Nostr Turns Six: The Decentralized Social Protocol That Lets Users Take Their Followers Anywhere

Six years ago, at the start of the COVID-19 pandemic, a developer going by Fiatjaff launched a protocol called Nostr — short for Notes and Other Stuff Transmitted by Relay. The idea was deceptively simple: give users a way to carry their followers and content between different websites and apps, with a login system that works like a Bitcoin wallet. Today, Nostr counts Edward Snowden and Jack Dorsey as prominent users, and a growing ecosystem of apps has built on top of it.

How Nostr Works

Nostr uses public and private keys — npub and nsec — much like a Bitcoin wallet. Users authenticate with those keys, and their data — posts, follows, everything — lives on relays, servers anyone can run. That means no single company controls the feed. Algorithms are chosen by the user, not the platform. The result: censorship resistance baked into the architecture.

From almost day one, Nostr supported Bitcoin micropayments called 'zaps.' Artists use them to receive tips and build international communities without needing a platform that takes a cut.

Apps Built on Nostr

A handful of apps have turned the protocol into something usable. Tunestr lets people stream music with live zap leaderboards. Wavlake focuses on independent music. Primal bills itself as the fastest way to get into Nostr.
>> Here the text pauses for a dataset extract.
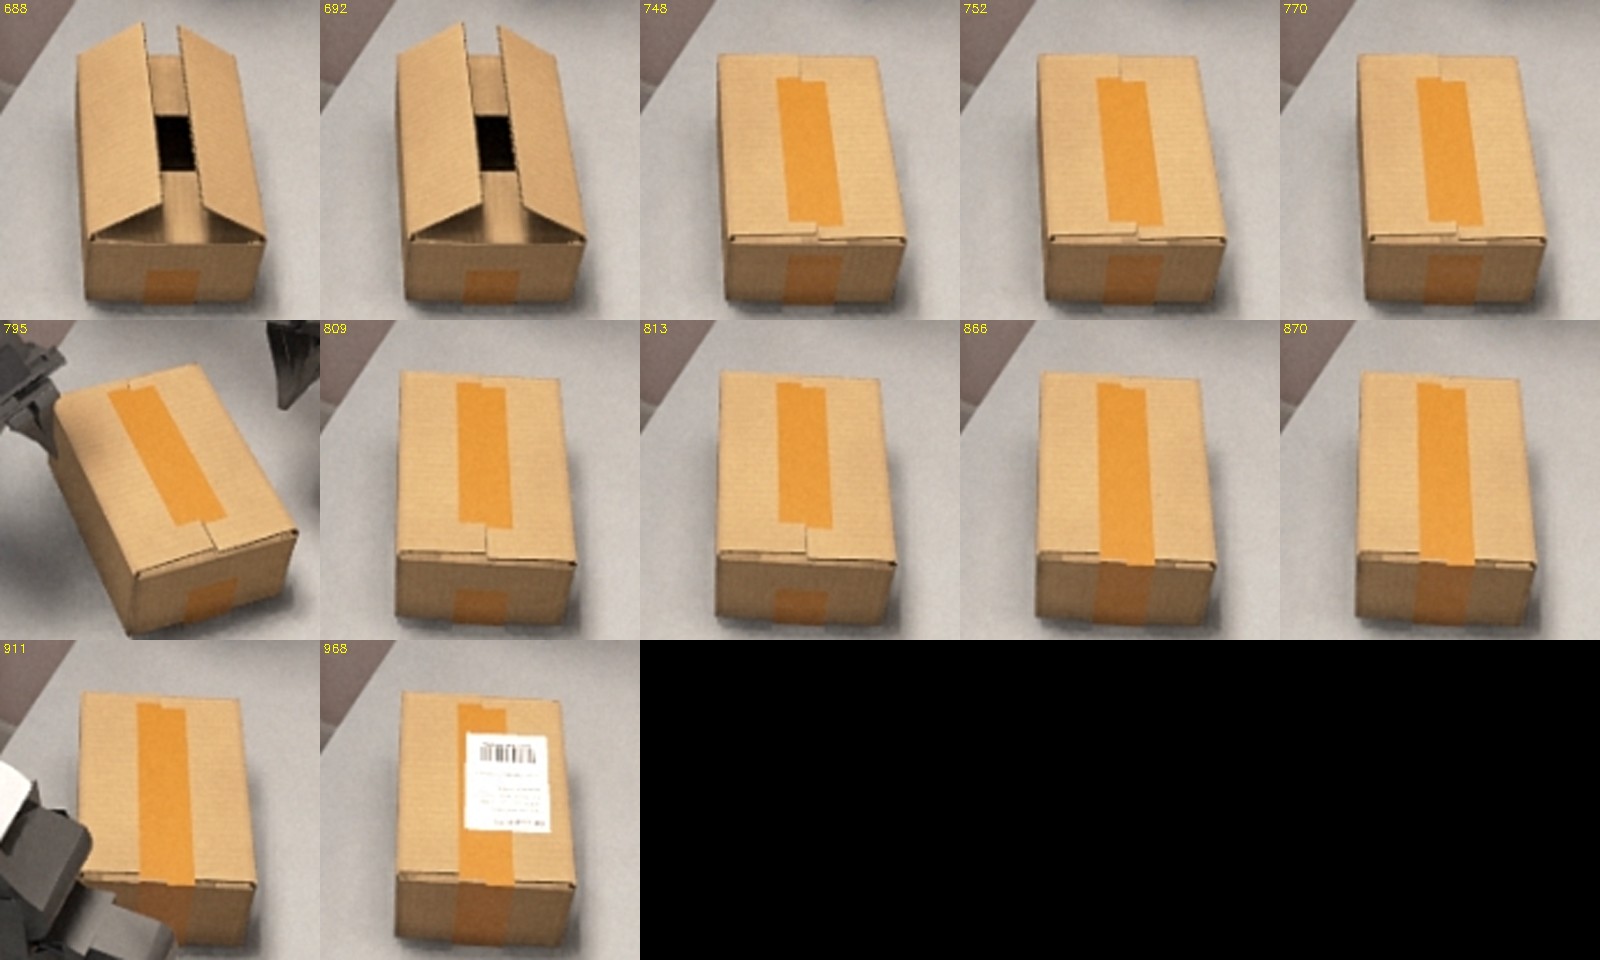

There's also Amathyst and Divine, each offering a different take on the same underlying social graph. Because identity is portable, a user can jump from one app to another without losing their followers or content.

Why It Still Matters

Nostr isn't a platform — it's an open-source information protocol that can transfer any kind of data, not just social media. The network effects belong to the user, not the company running the app. That distinction is what drew Dorsey and Snowden. As big social platforms tighten control over what users see and who they can follow, Nostr offers a model where moving your identity is as simple as sharing an npub.

The protocol is six years old now. It hasn't gone mainstream in the way its boosters hoped, but it hasn't gone away either. The next test: whether the apps built on Nostr can grow fast enough to attract users who aren't already deep into crypto — and whether the relay system can scale without centralizing.